THE ARMY MEDICAL DEPARTMENT IN THE KOREAN WAR:  INTERVIEWS AND REMINISCENCES

Reminiscence: Sgt. Ezra Phil Burke, NCOIC, Medical Platoon, Task Force Smith

On 17 March 2003, Col. William E. Wyrick, U. S. Army (retired), wrote to the Office of Medical History, Office of The Surgeon General, U.S. Army, concerning the reminiscence of Sgt. Ezra Phil Burke, the Noncommissioned Officer in Charge (NCOIC), Medical Platoon, Task Force Smith. It is important here to present both Col. Wyrick's background on Sgt. Burke and Sgt. Burke reminiscence of his experiences with Task Force Smith.
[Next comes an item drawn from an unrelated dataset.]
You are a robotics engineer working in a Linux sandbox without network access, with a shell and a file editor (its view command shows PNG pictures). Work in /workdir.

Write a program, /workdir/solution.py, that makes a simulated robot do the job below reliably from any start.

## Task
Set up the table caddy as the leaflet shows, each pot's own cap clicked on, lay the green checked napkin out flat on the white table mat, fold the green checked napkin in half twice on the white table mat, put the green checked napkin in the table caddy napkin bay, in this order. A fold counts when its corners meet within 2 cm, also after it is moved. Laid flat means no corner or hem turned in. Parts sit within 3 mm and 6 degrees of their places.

Col. William E. Wyrick's Letter

Permit me to introduce myself:  I retired from the Army in 1973 after 30 years of active service as an Infantry Officer.  On 5 July 1950, I was a rifle platoon leader with Company C, 21st Infantry Regiment (Task Force Smith) during the Jukmi Pass battle north of Osan, Korea. 

Since the 1980's, I have served as the Historian for the Task Force Smith Group.  The material gathered during my research over the past several years is now being incorporated into a chapter for a book that Major (Ret) Lacy C. Barnett is planning to publish this year.  His book covers many aspects of the early days of the Korean War. 

While reading the many books and publications covering the activities of Task Force Smith, I had always wondered who was the medical sergeant that volunteered to remain behind with the casualties on 5 July 1950.  Without too much effort, I was able to find the sergeant - SGT Ezra P. Burke.  I have corresponded with SGT Burke for several years, conversed with him via telephone on numerous occasions, and attended several reunions with him.   SGT Burke is the Editor of the 21st RCT Association (Japan/Korea) Newsletter of which Task Force Smith is a part.  He serves as the Association reunion coordinator and attends each annual reunion.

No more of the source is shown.